防護具を着けてコロナ患者の気管切開をするスタッフ。感染の有無にかかわらず手術ができる体制が求められた=2020年5月19日、神戸市中央区港島南町2、市立医療センター中央市民病院(同病院提供)
防護具を着けてコロナ患者の気管切開をするスタッフ。感染の有無にかかわらず手術ができる体制が求められた=2020年5月19日、神戸市中央区港島南町2、市立医療センター中央市民病院(同病院提供)

 神戸市立医療センター中央市民病院で院内感染が発覚した翌日の2020年4月10日、救急集中治療室(EICU)と心臓疾患集中治療室(CCU)はいつもと違う緊張感に包まれていた。一帯がレッドゾーン(感染区域)となり、全面的に新型コロナウイルスの重症患者の受け入れが始まった。

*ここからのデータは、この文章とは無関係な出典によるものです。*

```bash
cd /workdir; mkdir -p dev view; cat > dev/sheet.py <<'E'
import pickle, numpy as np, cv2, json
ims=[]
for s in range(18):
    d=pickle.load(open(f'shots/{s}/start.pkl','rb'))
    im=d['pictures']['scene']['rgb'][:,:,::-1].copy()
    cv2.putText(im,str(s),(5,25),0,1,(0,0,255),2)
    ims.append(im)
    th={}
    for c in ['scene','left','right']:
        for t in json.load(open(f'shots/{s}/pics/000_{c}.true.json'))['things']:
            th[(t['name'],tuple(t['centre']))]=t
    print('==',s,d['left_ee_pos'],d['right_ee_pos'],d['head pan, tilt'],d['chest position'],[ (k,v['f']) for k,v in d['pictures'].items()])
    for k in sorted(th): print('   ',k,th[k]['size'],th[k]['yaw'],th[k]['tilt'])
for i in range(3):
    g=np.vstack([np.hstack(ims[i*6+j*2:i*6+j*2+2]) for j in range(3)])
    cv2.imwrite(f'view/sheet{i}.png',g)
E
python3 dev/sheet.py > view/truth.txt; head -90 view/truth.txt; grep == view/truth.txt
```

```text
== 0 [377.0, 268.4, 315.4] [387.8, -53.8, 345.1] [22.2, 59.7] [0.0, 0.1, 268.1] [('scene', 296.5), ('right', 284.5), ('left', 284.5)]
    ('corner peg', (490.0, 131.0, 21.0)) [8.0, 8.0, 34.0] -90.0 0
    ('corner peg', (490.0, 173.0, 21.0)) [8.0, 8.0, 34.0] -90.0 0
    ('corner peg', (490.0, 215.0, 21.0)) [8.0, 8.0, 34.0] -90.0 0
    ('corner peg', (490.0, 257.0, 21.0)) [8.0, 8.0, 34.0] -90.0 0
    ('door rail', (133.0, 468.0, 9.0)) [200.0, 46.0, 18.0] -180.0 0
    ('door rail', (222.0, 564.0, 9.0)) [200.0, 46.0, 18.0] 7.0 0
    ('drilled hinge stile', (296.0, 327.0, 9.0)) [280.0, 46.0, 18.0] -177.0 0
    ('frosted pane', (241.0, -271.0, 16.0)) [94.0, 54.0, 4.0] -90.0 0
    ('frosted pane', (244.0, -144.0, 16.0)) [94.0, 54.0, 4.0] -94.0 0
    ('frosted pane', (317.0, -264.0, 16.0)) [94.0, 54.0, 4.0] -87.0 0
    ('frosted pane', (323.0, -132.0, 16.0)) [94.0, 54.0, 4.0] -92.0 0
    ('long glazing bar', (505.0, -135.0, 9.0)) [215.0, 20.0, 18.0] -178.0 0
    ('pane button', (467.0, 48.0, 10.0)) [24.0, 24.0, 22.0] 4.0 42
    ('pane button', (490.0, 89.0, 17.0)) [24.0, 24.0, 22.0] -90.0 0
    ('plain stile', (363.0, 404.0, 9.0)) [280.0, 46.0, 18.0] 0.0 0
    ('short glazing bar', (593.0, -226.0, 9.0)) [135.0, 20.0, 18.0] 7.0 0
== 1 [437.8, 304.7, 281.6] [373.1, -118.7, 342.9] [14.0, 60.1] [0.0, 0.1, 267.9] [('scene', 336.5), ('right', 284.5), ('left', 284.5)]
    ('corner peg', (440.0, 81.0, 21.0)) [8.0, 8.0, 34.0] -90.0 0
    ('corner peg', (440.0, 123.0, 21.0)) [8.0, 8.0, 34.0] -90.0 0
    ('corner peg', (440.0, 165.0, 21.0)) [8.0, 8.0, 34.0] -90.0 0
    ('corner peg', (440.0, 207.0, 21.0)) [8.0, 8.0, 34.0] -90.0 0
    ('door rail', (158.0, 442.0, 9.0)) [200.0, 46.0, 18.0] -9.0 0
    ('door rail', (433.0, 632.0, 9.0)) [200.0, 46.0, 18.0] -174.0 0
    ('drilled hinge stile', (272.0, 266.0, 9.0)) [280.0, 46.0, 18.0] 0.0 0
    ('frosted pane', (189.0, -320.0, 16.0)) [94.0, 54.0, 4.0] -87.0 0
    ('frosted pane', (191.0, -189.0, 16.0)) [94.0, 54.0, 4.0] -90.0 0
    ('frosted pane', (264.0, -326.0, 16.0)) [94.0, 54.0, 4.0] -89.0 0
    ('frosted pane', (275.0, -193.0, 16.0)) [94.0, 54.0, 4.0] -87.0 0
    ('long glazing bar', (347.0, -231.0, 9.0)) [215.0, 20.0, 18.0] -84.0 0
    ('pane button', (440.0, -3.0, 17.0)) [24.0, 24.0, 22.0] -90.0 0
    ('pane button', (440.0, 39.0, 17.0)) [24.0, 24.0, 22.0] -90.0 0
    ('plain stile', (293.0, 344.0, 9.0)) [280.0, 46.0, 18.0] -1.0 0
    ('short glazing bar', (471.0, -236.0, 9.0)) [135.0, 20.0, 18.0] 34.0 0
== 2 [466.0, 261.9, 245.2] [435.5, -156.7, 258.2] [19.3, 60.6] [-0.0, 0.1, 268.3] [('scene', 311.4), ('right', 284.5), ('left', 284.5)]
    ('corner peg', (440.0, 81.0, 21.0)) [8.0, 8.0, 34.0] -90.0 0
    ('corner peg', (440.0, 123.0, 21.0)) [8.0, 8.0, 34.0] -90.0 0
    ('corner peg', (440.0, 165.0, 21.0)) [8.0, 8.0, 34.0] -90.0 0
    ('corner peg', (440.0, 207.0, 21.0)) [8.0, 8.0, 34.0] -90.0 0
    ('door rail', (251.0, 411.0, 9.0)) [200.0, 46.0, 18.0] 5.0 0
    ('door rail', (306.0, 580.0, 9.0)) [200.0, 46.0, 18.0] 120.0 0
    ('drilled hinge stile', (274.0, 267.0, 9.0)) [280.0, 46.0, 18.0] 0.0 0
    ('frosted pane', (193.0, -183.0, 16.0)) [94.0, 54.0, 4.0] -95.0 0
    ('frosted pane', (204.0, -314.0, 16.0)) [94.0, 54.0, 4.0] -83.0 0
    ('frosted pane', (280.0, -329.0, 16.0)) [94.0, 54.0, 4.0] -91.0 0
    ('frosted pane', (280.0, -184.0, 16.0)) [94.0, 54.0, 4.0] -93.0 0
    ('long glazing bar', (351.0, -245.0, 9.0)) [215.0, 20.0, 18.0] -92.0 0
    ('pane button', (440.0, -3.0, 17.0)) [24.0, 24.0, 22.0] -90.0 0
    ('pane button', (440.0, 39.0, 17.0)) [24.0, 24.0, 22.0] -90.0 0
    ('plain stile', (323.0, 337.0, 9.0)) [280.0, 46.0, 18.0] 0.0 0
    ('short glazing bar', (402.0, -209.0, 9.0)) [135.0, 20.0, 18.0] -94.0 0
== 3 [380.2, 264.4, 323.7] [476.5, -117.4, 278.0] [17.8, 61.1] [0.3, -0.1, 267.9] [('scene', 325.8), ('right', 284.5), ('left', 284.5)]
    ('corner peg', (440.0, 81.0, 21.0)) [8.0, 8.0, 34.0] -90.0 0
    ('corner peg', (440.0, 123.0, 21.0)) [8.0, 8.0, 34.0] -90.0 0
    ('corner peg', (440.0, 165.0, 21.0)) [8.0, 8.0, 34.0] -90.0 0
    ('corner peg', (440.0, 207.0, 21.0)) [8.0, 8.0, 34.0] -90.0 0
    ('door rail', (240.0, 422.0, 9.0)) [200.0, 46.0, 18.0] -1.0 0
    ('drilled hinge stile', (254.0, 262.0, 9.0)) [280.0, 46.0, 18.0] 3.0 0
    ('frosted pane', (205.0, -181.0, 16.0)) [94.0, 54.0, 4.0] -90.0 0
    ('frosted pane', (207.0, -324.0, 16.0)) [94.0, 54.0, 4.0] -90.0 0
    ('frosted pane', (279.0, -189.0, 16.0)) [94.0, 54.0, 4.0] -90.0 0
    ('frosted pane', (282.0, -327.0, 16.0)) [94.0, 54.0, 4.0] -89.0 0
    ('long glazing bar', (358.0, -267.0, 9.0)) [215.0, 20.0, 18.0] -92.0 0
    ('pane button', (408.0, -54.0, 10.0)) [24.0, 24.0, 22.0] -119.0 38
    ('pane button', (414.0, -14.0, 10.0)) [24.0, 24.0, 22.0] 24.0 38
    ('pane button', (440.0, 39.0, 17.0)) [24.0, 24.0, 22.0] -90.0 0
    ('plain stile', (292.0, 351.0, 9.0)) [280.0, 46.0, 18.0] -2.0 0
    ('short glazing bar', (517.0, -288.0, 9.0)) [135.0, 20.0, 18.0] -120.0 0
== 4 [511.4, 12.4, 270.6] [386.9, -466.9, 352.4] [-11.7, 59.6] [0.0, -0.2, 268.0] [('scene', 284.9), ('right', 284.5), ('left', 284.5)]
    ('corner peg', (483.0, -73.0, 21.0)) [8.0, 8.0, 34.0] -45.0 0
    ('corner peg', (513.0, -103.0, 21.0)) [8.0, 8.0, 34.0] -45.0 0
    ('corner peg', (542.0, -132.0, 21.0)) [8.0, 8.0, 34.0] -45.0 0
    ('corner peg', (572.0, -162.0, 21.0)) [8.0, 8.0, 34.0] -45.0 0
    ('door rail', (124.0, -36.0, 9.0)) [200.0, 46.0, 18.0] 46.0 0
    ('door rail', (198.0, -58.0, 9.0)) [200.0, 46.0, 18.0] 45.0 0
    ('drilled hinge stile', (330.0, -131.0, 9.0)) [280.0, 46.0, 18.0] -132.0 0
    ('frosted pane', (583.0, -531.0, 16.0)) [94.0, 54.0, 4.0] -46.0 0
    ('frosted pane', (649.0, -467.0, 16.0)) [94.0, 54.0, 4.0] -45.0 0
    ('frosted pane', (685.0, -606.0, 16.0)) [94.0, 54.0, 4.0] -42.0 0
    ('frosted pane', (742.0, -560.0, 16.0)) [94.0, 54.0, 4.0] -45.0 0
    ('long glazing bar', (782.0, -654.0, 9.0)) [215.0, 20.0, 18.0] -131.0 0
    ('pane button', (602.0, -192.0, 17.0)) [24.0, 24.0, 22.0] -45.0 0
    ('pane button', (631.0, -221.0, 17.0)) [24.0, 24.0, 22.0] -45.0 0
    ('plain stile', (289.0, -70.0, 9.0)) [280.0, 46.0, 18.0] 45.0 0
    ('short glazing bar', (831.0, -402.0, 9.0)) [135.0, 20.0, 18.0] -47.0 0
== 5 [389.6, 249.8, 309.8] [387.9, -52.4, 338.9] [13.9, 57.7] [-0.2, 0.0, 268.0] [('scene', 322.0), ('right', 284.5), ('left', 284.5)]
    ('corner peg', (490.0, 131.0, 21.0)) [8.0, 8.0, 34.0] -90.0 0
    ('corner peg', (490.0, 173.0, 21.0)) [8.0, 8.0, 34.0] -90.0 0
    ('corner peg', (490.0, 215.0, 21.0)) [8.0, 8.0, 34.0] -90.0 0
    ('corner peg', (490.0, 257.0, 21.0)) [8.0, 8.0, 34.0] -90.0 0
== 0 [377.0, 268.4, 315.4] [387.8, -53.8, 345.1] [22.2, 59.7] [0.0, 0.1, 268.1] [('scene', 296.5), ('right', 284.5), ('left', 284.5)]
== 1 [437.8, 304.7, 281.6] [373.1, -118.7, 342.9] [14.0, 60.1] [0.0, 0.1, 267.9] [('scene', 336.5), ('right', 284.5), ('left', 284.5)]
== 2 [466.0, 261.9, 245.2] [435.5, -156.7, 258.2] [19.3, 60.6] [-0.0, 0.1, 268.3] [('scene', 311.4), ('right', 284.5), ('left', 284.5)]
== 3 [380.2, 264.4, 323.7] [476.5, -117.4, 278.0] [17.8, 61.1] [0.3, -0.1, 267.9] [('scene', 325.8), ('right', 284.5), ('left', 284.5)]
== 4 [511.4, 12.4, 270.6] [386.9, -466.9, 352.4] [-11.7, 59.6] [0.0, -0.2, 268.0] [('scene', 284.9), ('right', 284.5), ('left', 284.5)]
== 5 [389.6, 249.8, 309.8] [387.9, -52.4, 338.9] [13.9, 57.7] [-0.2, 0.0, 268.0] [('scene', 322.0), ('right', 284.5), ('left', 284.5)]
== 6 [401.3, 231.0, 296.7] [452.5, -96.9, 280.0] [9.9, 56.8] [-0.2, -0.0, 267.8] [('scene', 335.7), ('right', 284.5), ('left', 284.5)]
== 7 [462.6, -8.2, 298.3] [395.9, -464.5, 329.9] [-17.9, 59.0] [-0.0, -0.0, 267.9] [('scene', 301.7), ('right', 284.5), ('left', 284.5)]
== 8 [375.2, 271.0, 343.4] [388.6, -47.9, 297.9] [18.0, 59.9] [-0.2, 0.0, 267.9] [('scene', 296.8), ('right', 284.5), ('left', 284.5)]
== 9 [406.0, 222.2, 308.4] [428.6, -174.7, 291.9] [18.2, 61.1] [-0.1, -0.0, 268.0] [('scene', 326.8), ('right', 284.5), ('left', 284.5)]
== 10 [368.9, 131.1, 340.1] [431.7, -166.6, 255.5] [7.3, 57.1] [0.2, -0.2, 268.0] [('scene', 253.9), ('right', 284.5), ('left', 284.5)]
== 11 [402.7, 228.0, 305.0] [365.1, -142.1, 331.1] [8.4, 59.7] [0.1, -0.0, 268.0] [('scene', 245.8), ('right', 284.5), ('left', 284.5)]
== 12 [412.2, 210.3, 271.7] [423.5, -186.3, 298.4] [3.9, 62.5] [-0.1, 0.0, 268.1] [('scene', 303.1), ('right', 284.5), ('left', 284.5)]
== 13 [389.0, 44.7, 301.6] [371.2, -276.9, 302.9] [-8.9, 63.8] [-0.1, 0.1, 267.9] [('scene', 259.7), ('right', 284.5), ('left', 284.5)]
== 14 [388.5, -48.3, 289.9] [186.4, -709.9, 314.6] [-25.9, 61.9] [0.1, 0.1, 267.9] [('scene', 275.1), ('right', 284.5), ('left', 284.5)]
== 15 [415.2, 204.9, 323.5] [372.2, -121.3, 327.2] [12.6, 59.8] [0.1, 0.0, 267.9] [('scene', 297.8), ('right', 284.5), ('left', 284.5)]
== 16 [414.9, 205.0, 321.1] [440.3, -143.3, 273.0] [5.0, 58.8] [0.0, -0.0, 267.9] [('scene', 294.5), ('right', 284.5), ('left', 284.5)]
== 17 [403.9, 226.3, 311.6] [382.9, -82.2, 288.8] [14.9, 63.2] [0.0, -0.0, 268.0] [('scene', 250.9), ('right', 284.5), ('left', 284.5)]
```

 レッドゾーンで働くスタッフの中に、4年目の看護師、荒木大岳(ひろたか)(28)もいた。

 荒木は3カ月前、妻と婚姻届を出していた。新婚生活をスタートさせようとした矢先に、コロナ病床を担当することになる。妻への感染リスクを避けるために同居を延期し、結婚式も先延ばしした。

 見慣れているはずの病室が、レッドに変わった後は別世界だった。全ての物が汚染されている前提で動かなければならない。